The HVO component is clearly seen in the CO(2–1) and SiO(5–4) line emissions, but it is also present in the line emissions ofSO, CS, and OCS, and it completely dominates the line emissions from HCN, HCO+, H2 CO, and CH3OH, where the EVSs are particularly prominent at ±140 km s−1 and offset by ≈4′′ on either side of the centre, as discussed in Sect. 4.7. On the contrary, H2 S line emission, which is very strong in the EDE component, is markedly absent here. We exemplify the characteristics of the HVO through the CO(2–1) and SiO(5–4) channel maps (Figs. A.1 and A.2) and an SiO(5–4) PV diagram along PA = 90° (Fig. 15).

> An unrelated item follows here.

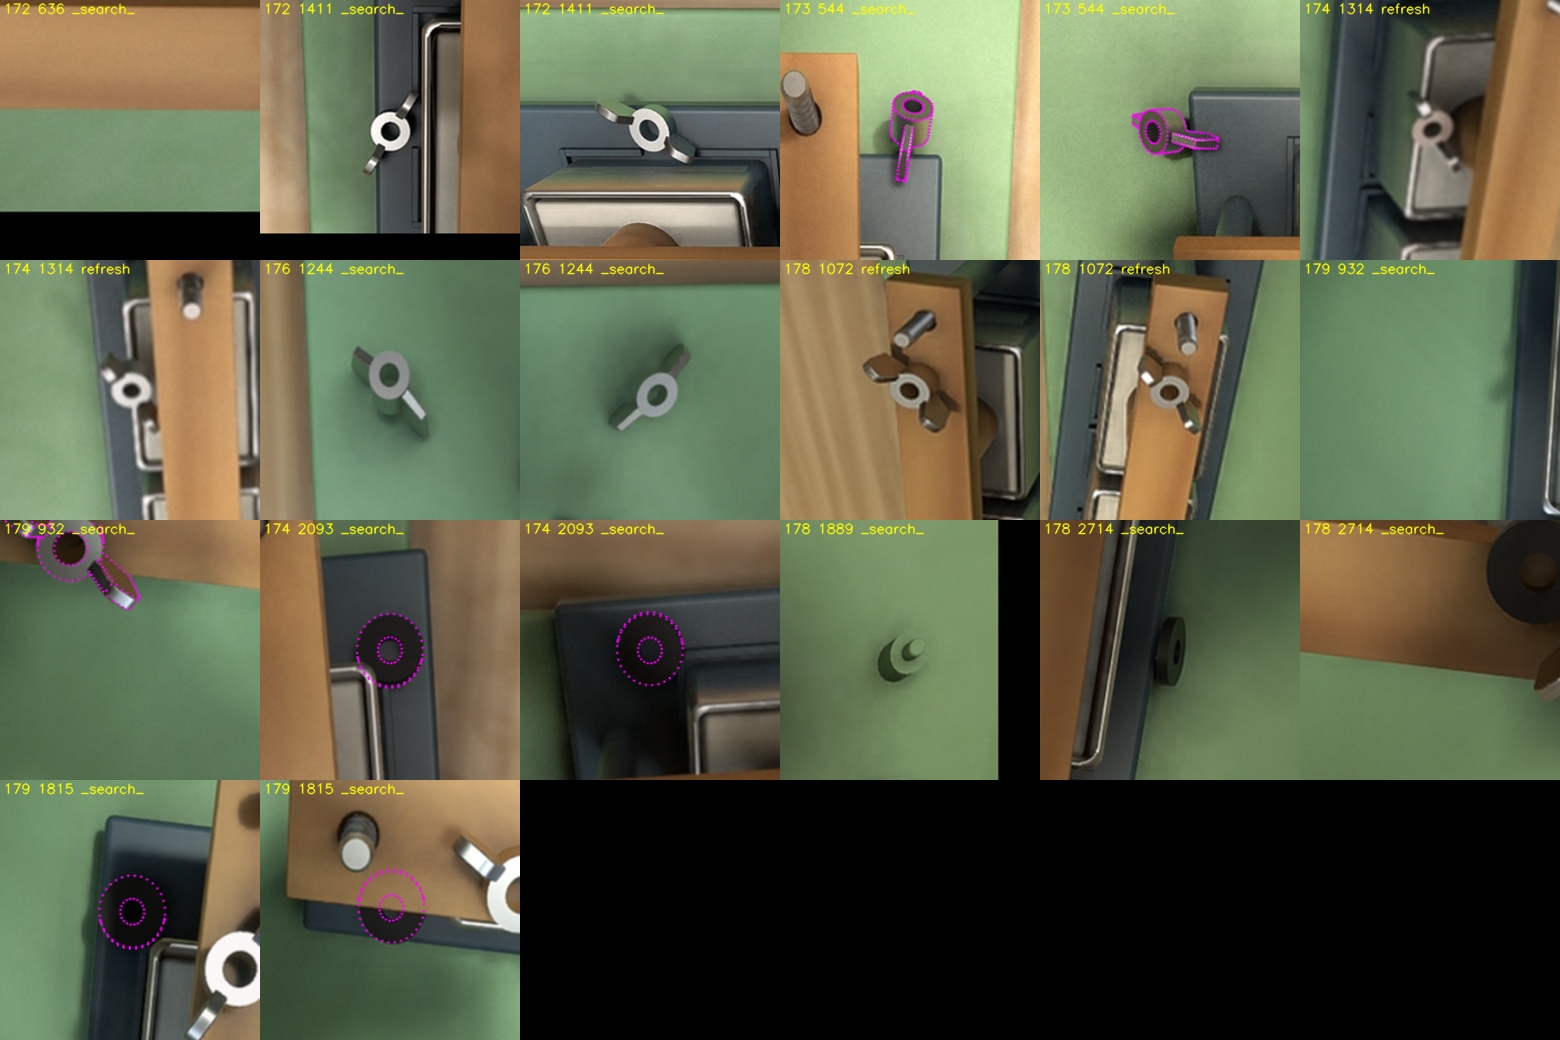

The characteristics of the HVO as shown in the SiO(5–4) data suggest that the driving outflow is highly collimated. The HVO is very symmetric with respect to the centre with a PA close to 90° initially, turning gradually beyond an offset of ≈3′′ to reach ≈100° at the EVSs. The HVO gas reaches a maximum velocity (not corrected for inclination angle) of ≈150 km s−1 at ± 4.′′2 from the centre. Particularly noticeable in the PV-diagram is the close to Hubble-like velocity dependence on distance to the centre, a phenomenon common in proto-PNe (for example, Alcolea et al. 2001).

There are spots of enhanced line emission, symmetrically placed at ≈ ± 0.′′8, ± 3.′′0, and ± 4.′′2 with respect to the centre. They outline a slightly S-shaped figure in the SiO(5–4) PV-diagram, presumably an effect of a precessing driving jet. The EVSs are particularly prominent, both in the maps and as distinct features at the extreme velocities in the CO and 13CO single-dish spectra, Fig. 2. The most reasonable explanation is that at these spots there are also piled-up material from an interaction between the HVO and a remnant wind (Olofsson et al. 2017 provided evidence that the 12C/13C ratio is the same, ≈13, in the EVSs as in the CCS). Another indication of this is that the bubbles of the HGS close at the EVSs.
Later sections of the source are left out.